In June 2016 Kyoto Prefecture and seven municipalities in the northern part of the prefecture (the cities of Fukuchiyama, Maizuru, Ayabe, Miyazu, and Kyotango and the towns of Ine-cho and Yosano-cho) established the Umi no Kyoto (Kyoto by the Sea) DMO (Destination Management/Marketing Organization) to promote the formation of a regional brand tourism zone. Facing the Sea of Japan, the northern part of Kyoto Prefecture has been an important link between the continent and Kyoto since ancient times. Furthermore, it is no exaggeration to say that the plentiful food of this region, including marine products, rice, and vegetables, supports the kitchens of Kyoto. This time, introducing the “Kyoto by the sea” region, I place the spotlight especially on the boathouses of Ine Bay and the “close-to-the-sea” lifestyle of the people living there, exploring their attractions and how to enjoy them.
Excursion around Ine Bay
About two hours after leaving Kyoto Station on a JR special express train, I arrived at Amanohashidate Station in the north of Kyoto Prefecture. If I had had time, of course I would have stopped to take a look at the splendid Amanohashidate sandbar, which is one of the three most famous views in Japan. But this time I was only visiting for one night and two days from Tokyo, and my purpose was to enjoy the boathouses of Ine and their lifestyle. So I immediately boarded a local bus, which took me through the city of Miyazu to Ine-cho. Looking through the bus window, I was amazed by the transparency of the water in the bay. After about an hour I arrived at the Hide bus stop at a pier for sightseeing boats going around the bay. First of all, I decided to take the 25-minute pleasure cruise.
In Ineura (Ine Bay area), which was designated by the government in July 2005 as an Important Preservation District for Groups of Traditional Buildings, there are about 230 boathouses (funaya) circling the 5 km bay.These boathouses are buildings that jut out into the sea of the bay. In most cases the first (ground) floor serves as a boat garage, shed, and workplace and the second floor as living quarters. In recent years many people have ceased working as fishermen, and boathouses have been renovated as lodgings and cafes. They are very popular with tourists. Receiving a squawking welcome from the seagulls, I enjoyed this view of the boathouse scenery from the sea.

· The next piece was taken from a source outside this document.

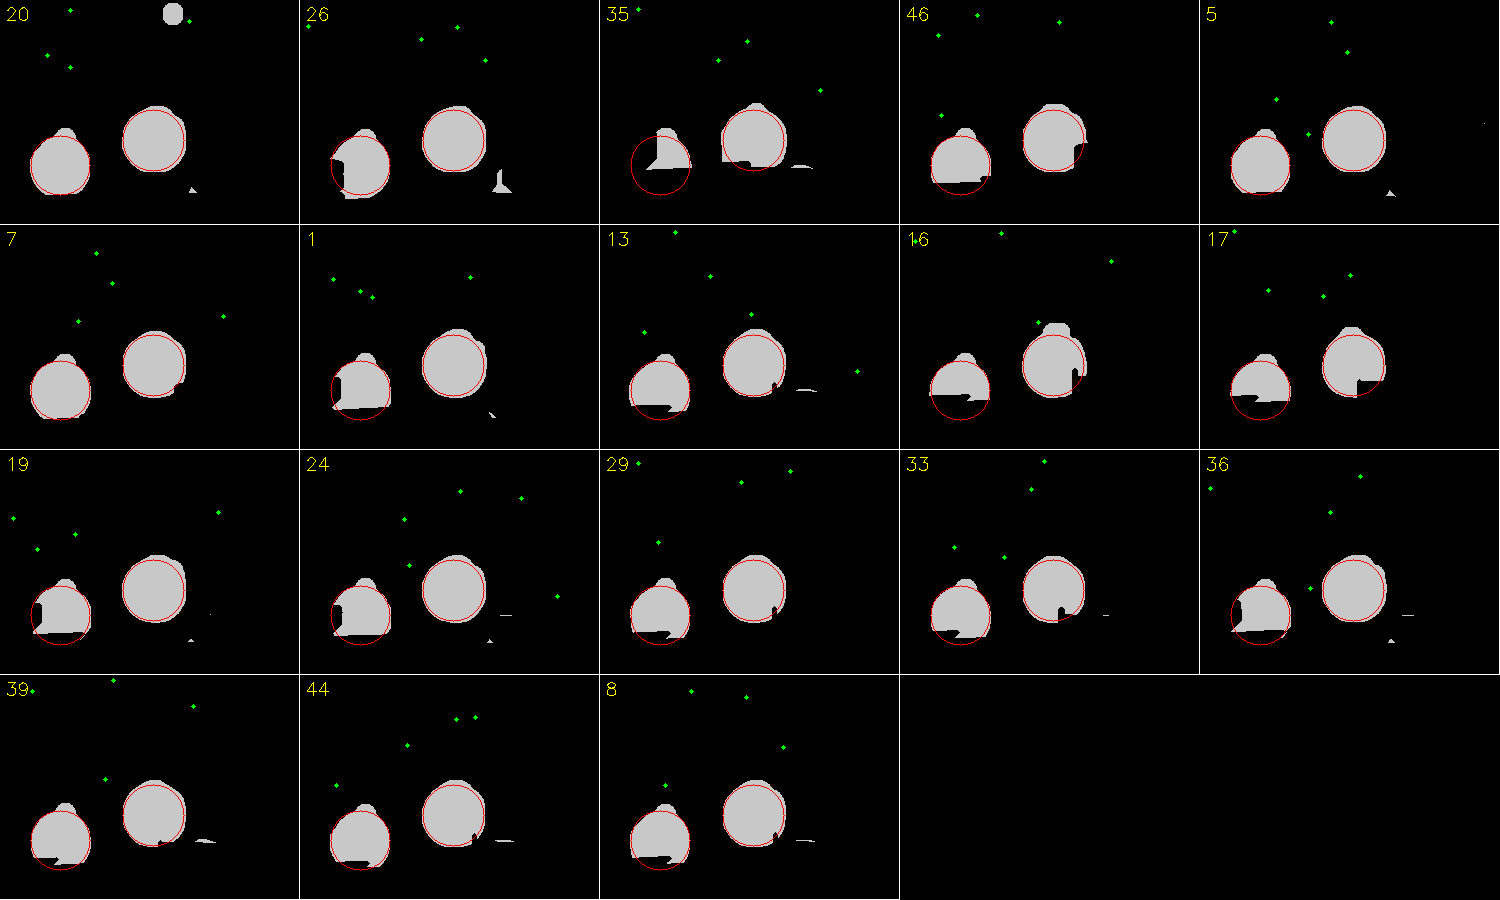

≪Video: View of the boathouses from the excursion boat≫
Funaya no Sato Ine Roadside Station
After my boat ride, I went to the Funaya no Sato Ine roadside station, which is perched on top of a small hill overlooking Ine Bay. The observation deck offers a panoramic view of the bay. As I gazed down, I felt just like a seagull myself looking down on the sightseeing boat that I had just been riding.
≪Video: Panoramic view from the observation deck≫
The roadside station has a tourist information office, which offers advice on such things as recommended spots, activities, and reserving tourist guides. It was lunchtime, though, so I went to the Aburaya Japanese restaurant inside the roadside station and had a bowl of fresh seafood on rice, which had been recommended to me by local people. The helping of seafood, mainly local fish, was extremely generous. Ah, the sublime joy of travel! I thoroughly enjoyed this taste of local cuisine.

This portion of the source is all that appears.